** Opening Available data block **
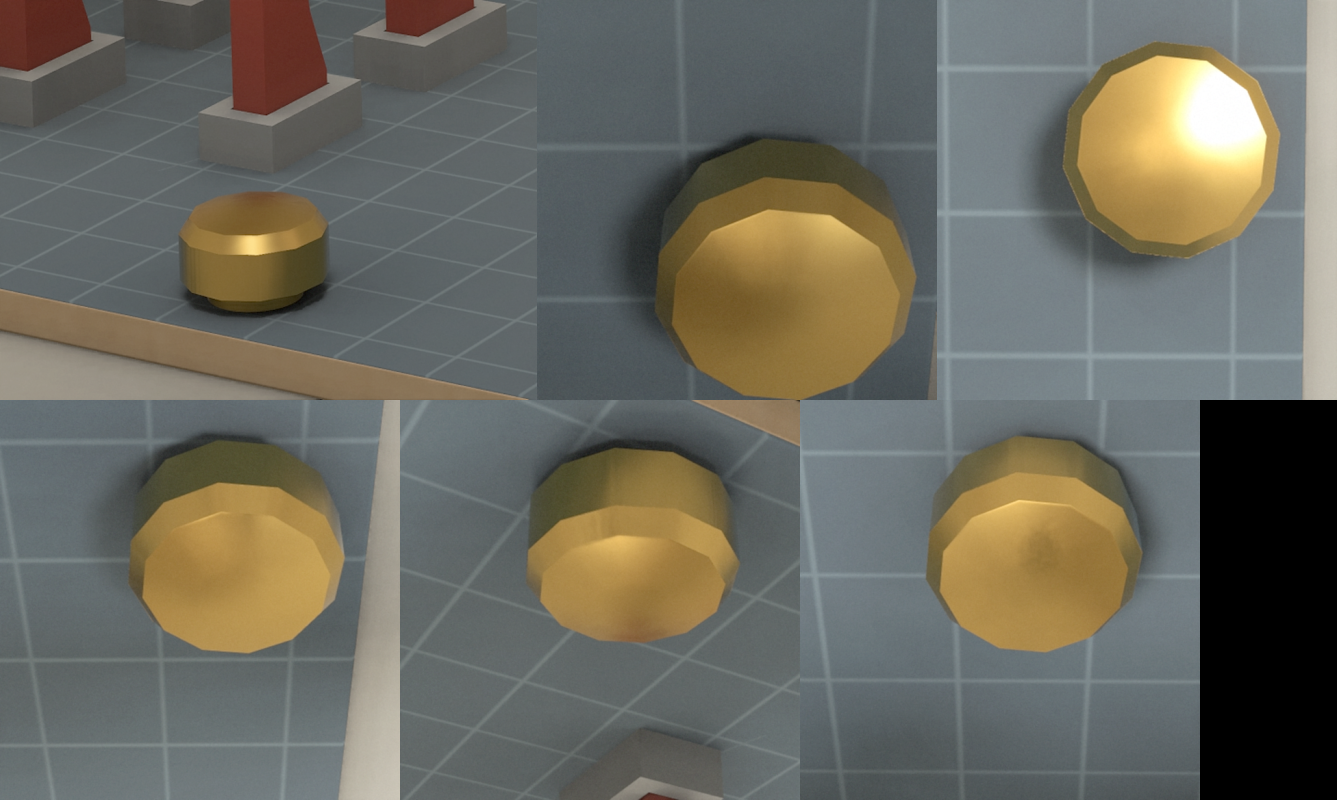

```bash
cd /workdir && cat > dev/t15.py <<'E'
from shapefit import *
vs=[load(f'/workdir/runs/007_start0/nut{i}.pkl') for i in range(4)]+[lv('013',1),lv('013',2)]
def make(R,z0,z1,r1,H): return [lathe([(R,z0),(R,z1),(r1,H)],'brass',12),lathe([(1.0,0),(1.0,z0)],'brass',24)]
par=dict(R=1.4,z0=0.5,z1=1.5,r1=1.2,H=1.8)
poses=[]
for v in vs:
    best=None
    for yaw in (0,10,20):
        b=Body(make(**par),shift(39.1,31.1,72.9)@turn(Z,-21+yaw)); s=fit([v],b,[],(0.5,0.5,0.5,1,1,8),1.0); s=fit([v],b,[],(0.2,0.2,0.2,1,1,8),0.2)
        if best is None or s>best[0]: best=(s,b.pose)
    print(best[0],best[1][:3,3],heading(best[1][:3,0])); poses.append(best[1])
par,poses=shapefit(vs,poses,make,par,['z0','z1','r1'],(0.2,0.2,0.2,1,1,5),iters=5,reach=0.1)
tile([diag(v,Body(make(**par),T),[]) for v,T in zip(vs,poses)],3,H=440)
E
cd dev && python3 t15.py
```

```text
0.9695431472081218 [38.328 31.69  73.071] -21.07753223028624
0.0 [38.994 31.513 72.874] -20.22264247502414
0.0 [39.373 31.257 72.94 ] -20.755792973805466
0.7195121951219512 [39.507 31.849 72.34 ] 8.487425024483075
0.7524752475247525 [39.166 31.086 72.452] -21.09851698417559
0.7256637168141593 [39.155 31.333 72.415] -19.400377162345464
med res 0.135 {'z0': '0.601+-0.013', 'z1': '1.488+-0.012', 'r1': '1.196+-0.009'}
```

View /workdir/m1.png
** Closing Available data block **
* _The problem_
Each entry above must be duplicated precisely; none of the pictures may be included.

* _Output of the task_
```bash
cd /workdir && cat > dev/t15.py <<'E'
from shapefit import *
vs=[load(f'/workdir/runs/007_start0/nut{i}.pkl') for i in range(4)]+[lv('013',1),lv('013',2)]
def make(R,z0,z1,r1,H): return [lathe([(R,z0),(R,z1),(r1,H)],'brass',12),lathe([(1.0,0),(1.0,z0)],'brass',24)]
par=dict(R=1.4,z0=0.5,z1=1.5,r1=1.2,H=1.8)
poses=[]
for v in vs:
    best=None
    for yaw in (0,10,20):
        b=Body(make(**par),shift(39.1,31.1,72.9)@turn(Z,-21+yaw)); s=fit([v],b,[],(0.5,0.5,0.5,1,1,8),1.0); s=fit([v],b,[],(0.2,0.2,0.2,1,1,8),0.2)
        if best is None or s>best[0]: best=(s,b.pose)
    print(best[0],best[1][:3,3],heading(best[1][:3,0])); poses.append(best[1])
par,poses=shapefit(vs,poses,make,par,['z0','z1','r1'],(0.2,0.2,0.2,1,1,5),iters=5,reach=0.1)
tile([diag(v,Body(make(**par),T),[]) for v,T in zip(vs,poses)],3,H=440)
E
cd dev && python3 t15.py
```

```text
0.9695431472081218 [38.328 31.69  73.071] -21.07753223028624
0.0 [38.994 31.513 72.874] -20.22264247502414
0.0 [39.373 31.257 72.94 ] -20.755792973805466
0.7195121951219512 [39.507 31.849 72.34 ] 8.487425024483075
0.7524752475247525 [39.166 31.086 72.452] -21.09851698417559
0.7256637168141593 [39.155 31.333 72.415] -19.400377162345464
med res 0.135 {'z0': '0.601+-0.013', 'z1': '1.488+-0.012', 'r1': '1.196+-0.009'}
```

View /workdir/m1.png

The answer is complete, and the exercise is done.